Comparison of functional proteomic analyses of human breast cancer cell lines T47D and MCF7

Abstract

T47D and MCF7 are two human hormone-dependent breast cancer cell lines which are widely used as experimental models for in vitro and in vivo (tumor xenografts) breast cancer studies. Several proteins involved in cancer development were identified in these cell lines by proteomic analyses. Although these studies reported the proteomic profiles of each cell line, until now, their differential protein expression profiles have not been established. Here, we used two-dimensional gel and mass spectrometry analyses to compare the proteomic profiles of the two cell lines, T47D and MCF7. Our data revealed that more than 164 proteins are differentially expressed between them. According to their biological functions, the results showed that proteins involved in cell growth stimulation, anti-apoptosis mechanisms and cancerogenesis are more strongly expressed in T47D than in MCF7. These proteins include G1/S-specific cyclin-D3 and prohibitin. Proteins implicated in transcription repression and apoptosis regulation, including transcriptional repressor NF-X1, nitrilase homolog 2 and interleukin-10, are, on the contrary, more strongly expressed in MCF7 as compared to T47D. Five proteins that were previously described as breast cancer biomarkers, namely cathepsin D, cathepsin B, protein S100-A14, heat shock protein beta-1 (HSP27) and proliferating cell nuclear antigen (PCNA), are found to be differentially expressed in the two cell lines. A list of differentially expressed proteins between T47D and MCF7 was generated, providing useful information for further studies of breast cancer mechanisms with these cell lines as models.
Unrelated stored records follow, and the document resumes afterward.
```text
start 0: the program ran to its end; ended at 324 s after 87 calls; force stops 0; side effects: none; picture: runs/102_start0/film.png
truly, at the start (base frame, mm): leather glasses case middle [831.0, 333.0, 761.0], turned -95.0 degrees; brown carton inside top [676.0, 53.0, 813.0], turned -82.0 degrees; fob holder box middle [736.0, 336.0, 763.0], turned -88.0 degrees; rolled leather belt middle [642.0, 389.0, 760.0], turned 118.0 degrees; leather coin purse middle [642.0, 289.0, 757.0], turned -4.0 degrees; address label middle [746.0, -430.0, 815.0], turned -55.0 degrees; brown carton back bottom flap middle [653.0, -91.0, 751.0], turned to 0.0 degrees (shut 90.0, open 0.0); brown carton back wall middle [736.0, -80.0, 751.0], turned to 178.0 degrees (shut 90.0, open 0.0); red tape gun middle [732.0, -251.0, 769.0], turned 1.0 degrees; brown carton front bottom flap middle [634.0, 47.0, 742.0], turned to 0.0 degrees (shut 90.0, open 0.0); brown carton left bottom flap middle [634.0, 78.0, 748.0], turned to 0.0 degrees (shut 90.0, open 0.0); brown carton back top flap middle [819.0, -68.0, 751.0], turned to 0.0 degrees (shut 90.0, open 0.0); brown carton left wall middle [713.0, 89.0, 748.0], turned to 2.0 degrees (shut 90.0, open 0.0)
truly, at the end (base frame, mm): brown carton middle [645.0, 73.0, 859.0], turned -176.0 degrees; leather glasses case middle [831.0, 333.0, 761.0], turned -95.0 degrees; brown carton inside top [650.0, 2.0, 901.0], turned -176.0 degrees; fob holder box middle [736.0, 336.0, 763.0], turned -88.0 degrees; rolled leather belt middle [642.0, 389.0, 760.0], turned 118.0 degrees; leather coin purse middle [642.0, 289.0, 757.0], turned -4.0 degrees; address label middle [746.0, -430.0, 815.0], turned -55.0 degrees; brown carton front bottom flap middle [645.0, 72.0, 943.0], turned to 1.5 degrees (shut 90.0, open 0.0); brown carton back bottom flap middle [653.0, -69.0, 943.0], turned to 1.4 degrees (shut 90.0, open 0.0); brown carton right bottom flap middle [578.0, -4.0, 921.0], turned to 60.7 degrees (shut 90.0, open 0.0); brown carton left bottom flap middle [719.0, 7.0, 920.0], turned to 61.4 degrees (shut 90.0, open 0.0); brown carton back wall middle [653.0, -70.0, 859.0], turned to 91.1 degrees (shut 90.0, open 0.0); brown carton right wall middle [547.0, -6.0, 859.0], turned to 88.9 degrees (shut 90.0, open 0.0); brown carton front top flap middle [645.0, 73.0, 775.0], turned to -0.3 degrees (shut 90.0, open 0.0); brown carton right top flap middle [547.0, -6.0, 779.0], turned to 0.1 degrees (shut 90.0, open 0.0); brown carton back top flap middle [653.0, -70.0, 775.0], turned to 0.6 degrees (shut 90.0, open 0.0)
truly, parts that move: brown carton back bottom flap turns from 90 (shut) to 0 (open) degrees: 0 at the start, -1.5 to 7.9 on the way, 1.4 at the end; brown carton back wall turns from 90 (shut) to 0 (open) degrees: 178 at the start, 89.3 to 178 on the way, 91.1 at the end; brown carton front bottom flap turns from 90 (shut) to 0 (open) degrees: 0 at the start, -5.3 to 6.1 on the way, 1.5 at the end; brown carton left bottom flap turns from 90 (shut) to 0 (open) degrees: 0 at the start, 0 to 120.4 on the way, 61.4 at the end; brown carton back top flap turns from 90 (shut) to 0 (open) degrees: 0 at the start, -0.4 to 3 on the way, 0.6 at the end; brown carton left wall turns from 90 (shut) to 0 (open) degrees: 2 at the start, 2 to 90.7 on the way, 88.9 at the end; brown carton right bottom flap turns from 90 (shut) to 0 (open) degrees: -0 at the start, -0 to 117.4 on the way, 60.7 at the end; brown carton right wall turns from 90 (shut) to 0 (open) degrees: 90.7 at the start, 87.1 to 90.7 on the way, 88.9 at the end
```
Figure 1. Proteomic analysis of T47D and MCF7 cells using 2-D gels and mass spectrometry.

(A) Representative 2-D gel images for T47D and MCF7 cells showing some differentially expressed spots. The 2-D gels were scanned and the differentially expressed (2-fold or higher, p<0.05) proteins were detected using Progenesis software. Arrows indicate some identified protein spots picked for MS analysis. The numbers refer to the spot number listed in Table 1 and 2. Spot numbers 2685, 2879 and 4364 were unique in either cell line whereas spot numbers 2903 and 4375 were up-regulated in one cell line compared to the other cell line. 1 and 2 represent two different regions of the entire 2-D gel images. (B) Summary of the numbers of spots and proteins obtained from the 2-D gel and mass spectrometry analyses of T47D and MCF7. * Up-regulated (up) and down-regulated (down) proteins in T47D cell line as compared to MCF7 cell line.
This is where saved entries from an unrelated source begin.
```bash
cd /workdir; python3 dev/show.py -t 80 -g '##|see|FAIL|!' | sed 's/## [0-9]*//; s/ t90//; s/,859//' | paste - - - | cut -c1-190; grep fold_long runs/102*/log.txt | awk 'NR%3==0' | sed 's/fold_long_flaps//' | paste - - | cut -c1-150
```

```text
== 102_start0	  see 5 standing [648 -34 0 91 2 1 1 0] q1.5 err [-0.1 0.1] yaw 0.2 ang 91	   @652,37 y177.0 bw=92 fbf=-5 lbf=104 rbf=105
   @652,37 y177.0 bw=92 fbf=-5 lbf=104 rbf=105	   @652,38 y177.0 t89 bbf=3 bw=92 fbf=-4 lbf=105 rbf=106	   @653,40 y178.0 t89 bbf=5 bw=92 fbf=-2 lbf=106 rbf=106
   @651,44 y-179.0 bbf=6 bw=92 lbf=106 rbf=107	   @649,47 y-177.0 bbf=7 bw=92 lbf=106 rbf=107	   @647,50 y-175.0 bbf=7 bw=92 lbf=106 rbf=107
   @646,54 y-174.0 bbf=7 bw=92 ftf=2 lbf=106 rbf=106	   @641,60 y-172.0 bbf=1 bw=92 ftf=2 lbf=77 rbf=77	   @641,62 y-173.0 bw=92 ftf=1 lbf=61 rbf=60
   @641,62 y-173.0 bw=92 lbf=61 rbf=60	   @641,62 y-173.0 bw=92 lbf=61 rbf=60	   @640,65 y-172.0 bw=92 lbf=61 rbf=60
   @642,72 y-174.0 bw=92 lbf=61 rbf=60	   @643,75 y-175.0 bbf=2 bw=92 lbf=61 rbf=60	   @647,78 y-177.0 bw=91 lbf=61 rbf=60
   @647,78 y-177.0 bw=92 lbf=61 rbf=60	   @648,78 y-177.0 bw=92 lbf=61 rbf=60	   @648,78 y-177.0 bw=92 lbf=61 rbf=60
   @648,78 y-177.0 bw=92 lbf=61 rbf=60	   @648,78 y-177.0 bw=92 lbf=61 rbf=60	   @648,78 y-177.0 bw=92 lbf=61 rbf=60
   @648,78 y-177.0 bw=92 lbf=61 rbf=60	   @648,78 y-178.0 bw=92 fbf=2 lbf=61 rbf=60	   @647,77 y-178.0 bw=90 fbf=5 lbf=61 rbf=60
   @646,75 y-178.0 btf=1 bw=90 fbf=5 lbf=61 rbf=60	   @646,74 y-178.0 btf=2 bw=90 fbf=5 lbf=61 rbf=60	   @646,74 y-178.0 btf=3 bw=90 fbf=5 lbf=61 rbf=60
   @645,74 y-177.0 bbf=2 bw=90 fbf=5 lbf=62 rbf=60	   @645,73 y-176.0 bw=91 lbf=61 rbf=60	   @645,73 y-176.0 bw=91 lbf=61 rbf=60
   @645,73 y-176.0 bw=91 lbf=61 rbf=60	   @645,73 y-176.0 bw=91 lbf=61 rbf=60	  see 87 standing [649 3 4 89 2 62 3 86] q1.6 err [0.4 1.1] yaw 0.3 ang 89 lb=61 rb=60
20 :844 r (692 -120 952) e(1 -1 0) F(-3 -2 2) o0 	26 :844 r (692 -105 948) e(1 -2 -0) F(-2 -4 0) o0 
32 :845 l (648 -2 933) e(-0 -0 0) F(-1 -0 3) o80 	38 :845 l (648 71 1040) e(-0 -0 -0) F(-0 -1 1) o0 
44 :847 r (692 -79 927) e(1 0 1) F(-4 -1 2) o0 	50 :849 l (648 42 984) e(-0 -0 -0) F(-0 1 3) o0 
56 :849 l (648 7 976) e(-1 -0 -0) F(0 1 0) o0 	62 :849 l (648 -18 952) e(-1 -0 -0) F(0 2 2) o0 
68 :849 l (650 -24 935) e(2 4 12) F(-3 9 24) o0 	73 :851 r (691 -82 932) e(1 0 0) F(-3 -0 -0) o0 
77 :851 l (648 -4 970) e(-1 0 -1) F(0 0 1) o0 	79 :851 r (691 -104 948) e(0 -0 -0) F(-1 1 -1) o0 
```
Figure 2. Functions and cellular locations of the differentially expressed proteins in T47D and MCF7 cells identified by the proteomics approach.

The Uniprot database was used to generate the cellular location and the molecular function and/or biological process of each of the 164 non-redundant (distinct) proteins identified by mass spectrometry analysis as differentially regulated in T47D as compared to MCF7 cells.